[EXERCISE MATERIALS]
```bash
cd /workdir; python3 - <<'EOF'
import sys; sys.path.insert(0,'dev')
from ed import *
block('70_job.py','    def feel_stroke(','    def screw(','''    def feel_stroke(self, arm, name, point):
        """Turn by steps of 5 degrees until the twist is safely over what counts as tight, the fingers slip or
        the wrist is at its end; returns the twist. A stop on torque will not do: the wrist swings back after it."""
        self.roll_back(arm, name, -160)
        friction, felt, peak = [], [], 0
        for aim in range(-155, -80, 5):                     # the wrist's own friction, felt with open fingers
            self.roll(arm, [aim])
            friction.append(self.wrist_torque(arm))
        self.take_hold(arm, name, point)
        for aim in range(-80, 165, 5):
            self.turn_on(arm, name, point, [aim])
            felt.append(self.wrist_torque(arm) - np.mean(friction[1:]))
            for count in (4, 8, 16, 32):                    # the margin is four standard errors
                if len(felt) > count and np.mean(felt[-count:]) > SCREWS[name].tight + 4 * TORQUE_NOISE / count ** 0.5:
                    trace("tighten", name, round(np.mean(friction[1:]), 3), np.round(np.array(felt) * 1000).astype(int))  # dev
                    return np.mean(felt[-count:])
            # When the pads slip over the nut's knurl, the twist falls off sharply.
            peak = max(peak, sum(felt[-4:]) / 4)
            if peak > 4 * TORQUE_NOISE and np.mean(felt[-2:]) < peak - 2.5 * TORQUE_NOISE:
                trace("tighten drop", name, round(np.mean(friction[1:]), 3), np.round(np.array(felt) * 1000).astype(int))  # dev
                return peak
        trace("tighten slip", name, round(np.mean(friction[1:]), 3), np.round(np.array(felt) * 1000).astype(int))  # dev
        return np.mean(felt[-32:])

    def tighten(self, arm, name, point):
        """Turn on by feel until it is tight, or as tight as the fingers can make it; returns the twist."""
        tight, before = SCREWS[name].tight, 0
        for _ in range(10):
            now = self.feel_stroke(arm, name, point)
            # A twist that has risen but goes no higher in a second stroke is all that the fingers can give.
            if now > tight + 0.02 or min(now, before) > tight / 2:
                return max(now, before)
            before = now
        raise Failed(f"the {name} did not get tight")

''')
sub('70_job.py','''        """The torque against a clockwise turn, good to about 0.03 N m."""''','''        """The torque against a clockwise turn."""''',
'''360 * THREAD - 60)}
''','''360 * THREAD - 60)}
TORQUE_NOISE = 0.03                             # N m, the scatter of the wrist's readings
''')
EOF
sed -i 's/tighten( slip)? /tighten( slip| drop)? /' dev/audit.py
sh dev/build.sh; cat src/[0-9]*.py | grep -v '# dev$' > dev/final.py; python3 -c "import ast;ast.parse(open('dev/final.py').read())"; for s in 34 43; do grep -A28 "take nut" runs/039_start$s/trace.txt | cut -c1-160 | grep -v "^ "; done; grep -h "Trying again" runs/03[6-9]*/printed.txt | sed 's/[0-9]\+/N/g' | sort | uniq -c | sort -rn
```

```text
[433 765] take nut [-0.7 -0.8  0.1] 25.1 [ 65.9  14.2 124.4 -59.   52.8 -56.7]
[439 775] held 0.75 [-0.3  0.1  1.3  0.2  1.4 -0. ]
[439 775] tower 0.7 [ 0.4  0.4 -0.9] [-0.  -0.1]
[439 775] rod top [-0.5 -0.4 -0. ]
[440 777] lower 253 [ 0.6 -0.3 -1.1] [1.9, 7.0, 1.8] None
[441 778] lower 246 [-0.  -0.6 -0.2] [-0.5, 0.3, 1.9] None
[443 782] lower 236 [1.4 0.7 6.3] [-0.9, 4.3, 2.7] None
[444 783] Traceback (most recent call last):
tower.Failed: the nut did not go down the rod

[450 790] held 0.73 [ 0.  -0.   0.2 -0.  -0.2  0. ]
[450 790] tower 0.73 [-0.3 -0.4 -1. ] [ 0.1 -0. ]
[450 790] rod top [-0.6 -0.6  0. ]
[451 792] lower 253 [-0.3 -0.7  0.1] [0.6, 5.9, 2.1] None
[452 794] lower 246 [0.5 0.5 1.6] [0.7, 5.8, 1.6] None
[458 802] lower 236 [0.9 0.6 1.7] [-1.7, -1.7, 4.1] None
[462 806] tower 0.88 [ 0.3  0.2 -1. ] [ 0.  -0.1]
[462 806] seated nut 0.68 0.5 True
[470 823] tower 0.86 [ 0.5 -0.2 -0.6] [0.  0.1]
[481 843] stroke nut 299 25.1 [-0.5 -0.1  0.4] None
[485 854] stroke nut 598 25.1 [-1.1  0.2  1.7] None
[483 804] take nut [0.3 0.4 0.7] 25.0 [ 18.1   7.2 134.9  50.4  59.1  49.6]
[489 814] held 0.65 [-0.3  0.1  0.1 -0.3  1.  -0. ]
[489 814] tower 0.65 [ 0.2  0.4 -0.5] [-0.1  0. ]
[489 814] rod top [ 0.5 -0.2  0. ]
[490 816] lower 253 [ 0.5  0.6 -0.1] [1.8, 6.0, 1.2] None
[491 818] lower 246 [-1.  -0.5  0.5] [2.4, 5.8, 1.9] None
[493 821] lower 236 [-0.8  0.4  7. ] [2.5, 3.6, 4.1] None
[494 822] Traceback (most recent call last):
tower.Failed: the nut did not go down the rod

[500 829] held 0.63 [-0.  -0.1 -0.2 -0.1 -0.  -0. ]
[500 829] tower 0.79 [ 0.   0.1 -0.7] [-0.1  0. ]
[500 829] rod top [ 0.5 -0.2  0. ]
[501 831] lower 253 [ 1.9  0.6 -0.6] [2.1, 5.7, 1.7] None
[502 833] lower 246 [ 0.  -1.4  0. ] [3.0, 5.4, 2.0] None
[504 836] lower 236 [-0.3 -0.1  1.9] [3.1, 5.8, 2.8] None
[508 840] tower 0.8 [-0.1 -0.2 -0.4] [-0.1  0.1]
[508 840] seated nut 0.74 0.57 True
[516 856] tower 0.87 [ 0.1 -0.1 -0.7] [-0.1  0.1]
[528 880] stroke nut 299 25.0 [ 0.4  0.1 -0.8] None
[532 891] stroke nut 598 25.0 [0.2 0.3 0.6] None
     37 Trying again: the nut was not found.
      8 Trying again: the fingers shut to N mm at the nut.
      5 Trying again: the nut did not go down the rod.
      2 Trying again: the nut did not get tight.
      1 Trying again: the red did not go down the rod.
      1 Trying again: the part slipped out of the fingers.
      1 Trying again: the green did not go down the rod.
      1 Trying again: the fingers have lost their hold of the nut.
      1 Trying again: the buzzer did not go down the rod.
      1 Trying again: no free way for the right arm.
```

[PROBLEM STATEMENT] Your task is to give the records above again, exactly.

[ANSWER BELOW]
```bash
cd /workdir; python3 - <<'EOF'
import sys; sys.path.insert(0,'dev')
from ed import *
block('70_job.py','    def feel_stroke(','    def screw(','''    def feel_stroke(self, arm, name, point):
        """Turn by steps of 5 degrees until the twist is safely over what counts as tight, the fingers slip or
        the wrist is at its end; returns the twist. A stop on torque will not do: the wrist swings back after it."""
        self.roll_back(arm, name, -160)
        friction, felt, peak = [], [], 0
        for aim in range(-155, -80, 5):                     # the wrist's own friction, felt with open fingers
            self.roll(arm, [aim])
            friction.append(self.wrist_torque(arm))
        self.take_hold(arm, name, point)
        for aim in range(-80, 165, 5):
            self.turn_on(arm, name, point, [aim])
            felt.append(self.wrist_torque(arm) - np.mean(friction[1:]))
            for count in (4, 8, 16, 32):                    # the margin is four standard errors
                if len(felt) > count and np.mean(felt[-count:]) > SCREWS[name].tight + 4 * TORQUE_NOISE / count ** 0.5:
                    trace("tighten", name, round(np.mean(friction[1:]), 3), np.round(np.array(felt) * 1000).astype(int))  # dev
                    return np.mean(felt[-count:])
            # When the pads slip over the nut's knurl, the twist falls off sharply.
            peak = max(peak, sum(felt[-4:]) / 4)
            if peak > 4 * TORQUE_NOISE and np.mean(felt[-2:]) < peak - 2.5 * TORQUE_NOISE:
                trace("tighten drop", name, round(np.mean(friction[1:]), 3), np.round(np.array(felt) * 1000).astype(int))  # dev
                return peak
        trace("tighten slip", name, round(np.mean(friction[1:]), 3), np.round(np.array(felt) * 1000).astype(int))  # dev
        return np.mean(felt[-32:])

    def tighten(self, arm, name, point):
        """Turn on by feel until it is tight, or as tight as the fingers can make it; returns the twist."""
        tight, before = SCREWS[name].tight, 0
        for _ in range(10):
            now = self.feel_stroke(arm, name, point)
            # A twist that has risen but goes no higher in a second stroke is all that the fingers can give.
            if now > tight + 0.02 or min(now, before) > tight / 2:
                return max(now, before)
            before = now
        raise Failed(f"the {name} did not get tight")

''')
sub('70_job.py','''        """The torque against a clockwise turn, good to about 0.03 N m."""''','''        """The torque against a clockwise turn."""''',
'''360 * THREAD - 60)}
''','''360 * THREAD - 60)}
TORQUE_NOISE = 0.03                             # N m, the scatter of the wrist's readings
''')
EOF
sed -i 's/tighten( slip)? /tighten( slip| drop)? /' dev/audit.py
sh dev/build.sh; cat src/[0-9]*.py | grep -v '# dev$' > dev/final.py; python3 -c "import ast;ast.parse(open('dev/final.py').read())"; for s in 34 43; do grep -A28 "take nut" runs/039_start$s/trace.txt | cut -c1-160 | grep -v "^ "; done; grep -h "Trying again" runs/03[6-9]*/printed.txt | sed 's/[0-9]\+/N/g' | sort | uniq -c | sort -rn
```

```text
[433 765] take nut [-0.7 -0.8  0.1] 25.1 [ 65.9  14.2 124.4 -59.   52.8 -56.7]
[439 775] held 0.75 [-0.3  0.1  1.3  0.2  1.4 -0. ]
[439 775] tower 0.7 [ 0.4  0.4 -0.9] [-0.  -0.1]
[439 775] rod top [-0.5 -0.4 -0. ]
[440 777] lower 253 [ 0.6 -0.3 -1.1] [1.9, 7.0, 1.8] None
[441 778] lower 246 [-0.  -0.6 -0.2] [-0.5, 0.3, 1.9] None
[443 782] lower 236 [1.4 0.7 6.3] [-0.9, 4.3, 2.7] None
[444 783] Traceback (most recent call last):
tower.Failed: the nut did not go down the rod

[450 790] held 0.73 [ 0.  -0.   0.2 -0.  -0.2  0. ]
[450 790] tower 0.73 [-0.3 -0.4 -1. ] [ 0.1 -0. ]
[450 790] rod top [-0.6 -0.6  0. ]
[451 792] lower 253 [-0.3 -0.7  0.1] [0.6, 5.9, 2.1] None
[452 794] lower 246 [0.5 0.5 1.6] [0.7, 5.8, 1.6] None
[458 802] lower 236 [0.9 0.6 1.7] [-1.7, -1.7, 4.1] None
[462 806] tower 0.88 [ 0.3  0.2 -1. ] [ 0.  -0.1]
[462 806] seated nut 0.68 0.5 True
[470 823] tower 0.86 [ 0.5 -0.2 -0.6] [0.  0.1]
[481 843] stroke nut 299 25.1 [-0.5 -0.1  0.4] None
[485 854] stroke nut 598 25.1 [-1.1  0.2  1.7] None
[483 804] take nut [0.3 0.4 0.7] 25.0 [ 18.1   7.2 134.9  50.4  59.1  49.6]
[489 814] held 0.65 [-0.3  0.1  0.1 -0.3  1.  -0. ]
[489 814] tower 0.65 [ 0.2  0.4 -0.5] [-0.1  0. ]
[489 814] rod top [ 0.5 -0.2  0. ]
[490 816] lower 253 [ 0.5  0.6 -0.1] [1.8, 6.0, 1.2] None
[491 818] lower 246 [-1.  -0.5  0.5] [2.4, 5.8, 1.9] None
[493 821] lower 236 [-0.8  0.4  7. ] [2.5, 3.6, 4.1] None
[494 822] Traceback (most recent call last):
tower.Failed: the nut did not go down the rod

[500 829] held 0.63 [-0.  -0.1 -0.2 -0.1 -0.  -0. ]
[500 829] tower 0.79 [ 0.   0.1 -0.7] [-0.1  0. ]
[500 829] rod top [ 0.5 -0.2  0. ]
[501 831] lower 253 [ 1.9  0.6 -0.6] [2.1, 5.7, 1.7] None
[502 833] lower 246 [ 0.  -1.4  0. ] [3.0, 5.4, 2.0] None
[504 836] lower 236 [-0.3 -0.1  1.9] [3.1, 5.8, 2.8] None
[508 840] tower 0.8 [-0.1 -0.2 -0.4] [-0.1  0.1]
[508 840] seated nut 0.74 0.57 True
[516 856] tower 0.87 [ 0.1 -0.1 -0.7] [-0.1  0.1]
[528 880] stroke nut 299 25.0 [ 0.4  0.1 -0.8] None
[532 891] stroke nut 598 25.0 [0.2 0.3 0.6] None
     37 Trying again: the nut was not found.
      8 Trying again: the fingers shut to N mm at the nut.
      5 Trying again: the nut did not go down the rod.
      2 Trying again: the nut did not get tight.
      1 Trying again: the red did not go down the rod.
      1 Trying again: the part slipped out of the fingers.
      1 Trying again: the green did not go down the rod.
      1 Trying again: the fingers have lost their hold of the nut.
      1 Trying again: the buzzer did not go down the rod.
      1 Trying again: no free way for the right arm.
```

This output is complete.